Policy SE 13: Flood Risk and Water Management
Developments must integrate measures for sustainable water management to reduce flood risk, avoid an adverse impact on water quality and quantity within the borough and provide opportunities to enhance biodiversity, health and recreation, in line with national guidance, by ensuring that:
- All development follows the sequential approach to determining the suitability of land for development, direct new development to areas at lowest risk of flooding and where necessary apply the exception test; this should take into account all sources of flooding identified in the Cheshire East SFRA.
- All planning applications for development at risk of flooding are supported by an appropriate Flood Risk Assessment (FRA) to demonstrate that development proposals will not increase flood risk on site or elsewhere and opportunities to reduce the risk of flooding are sought, taking into account the impacts of Climate Change in line with the Cheshire East SFRA. New development will be required to include or contribute to flood mitigation, compensation and / or protection measures, where necessary, to manage flood risk associated with or caused by the development.

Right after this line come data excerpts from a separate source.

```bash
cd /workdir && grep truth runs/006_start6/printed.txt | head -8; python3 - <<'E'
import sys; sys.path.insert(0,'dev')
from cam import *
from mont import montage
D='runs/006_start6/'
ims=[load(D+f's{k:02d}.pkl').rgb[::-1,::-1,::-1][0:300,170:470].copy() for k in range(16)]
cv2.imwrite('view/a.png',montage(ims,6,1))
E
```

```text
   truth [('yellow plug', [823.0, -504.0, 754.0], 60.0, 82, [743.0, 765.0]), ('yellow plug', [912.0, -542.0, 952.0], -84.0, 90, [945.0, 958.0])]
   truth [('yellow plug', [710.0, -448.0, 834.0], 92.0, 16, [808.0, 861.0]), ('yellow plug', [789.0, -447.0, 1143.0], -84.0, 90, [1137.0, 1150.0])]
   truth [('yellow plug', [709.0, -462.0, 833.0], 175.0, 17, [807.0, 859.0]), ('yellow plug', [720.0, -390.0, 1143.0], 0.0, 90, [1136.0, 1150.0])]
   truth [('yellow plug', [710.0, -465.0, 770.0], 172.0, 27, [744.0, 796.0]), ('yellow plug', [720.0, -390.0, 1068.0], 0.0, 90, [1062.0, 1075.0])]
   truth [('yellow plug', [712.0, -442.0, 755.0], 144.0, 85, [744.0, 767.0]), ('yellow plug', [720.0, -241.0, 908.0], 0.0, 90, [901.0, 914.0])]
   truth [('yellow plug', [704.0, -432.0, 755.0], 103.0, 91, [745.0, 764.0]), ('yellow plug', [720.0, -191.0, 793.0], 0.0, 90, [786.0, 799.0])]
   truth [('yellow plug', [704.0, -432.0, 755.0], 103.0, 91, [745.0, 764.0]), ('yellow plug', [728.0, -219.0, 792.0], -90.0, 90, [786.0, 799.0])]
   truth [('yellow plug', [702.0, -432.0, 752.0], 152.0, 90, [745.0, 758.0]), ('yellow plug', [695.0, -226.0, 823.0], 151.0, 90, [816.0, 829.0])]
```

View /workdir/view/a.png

- New development is designed to be safe, taking into account the lifetime of the development, and the need to adapt to climate change.
- All developments, including changes to existing buildings, seeks improvements to the current surface water drainage network and be designed to manage surface water. This should include appropriate sustainable drainage systems (SuDS) and green infrastructure to store, convey and treat surface water prior to discharge with the aim of achieving a reduction in the existing runoff rate, but must not result in an increase in runoff. It is not sustainable to dispose of surface water via the public sewer systems; applicants seeking to drain to the public sewers must demonstrate there are no other more sustainable viable options. Where appropriate, opportunities to open existing culverts should be identified.
- Where water infrastructure capacity is an issue, all major development must demonstrate that there is adequate infrastructure in place to serve the development.
- New development enhances and protects surface and ground water quality and complies with the Water Framework Directive in ensuring that development does not cause a deterioration in the status of inland waters, unless suitable mitigation measures are in place; and
- New development incorporates water efficiency measures.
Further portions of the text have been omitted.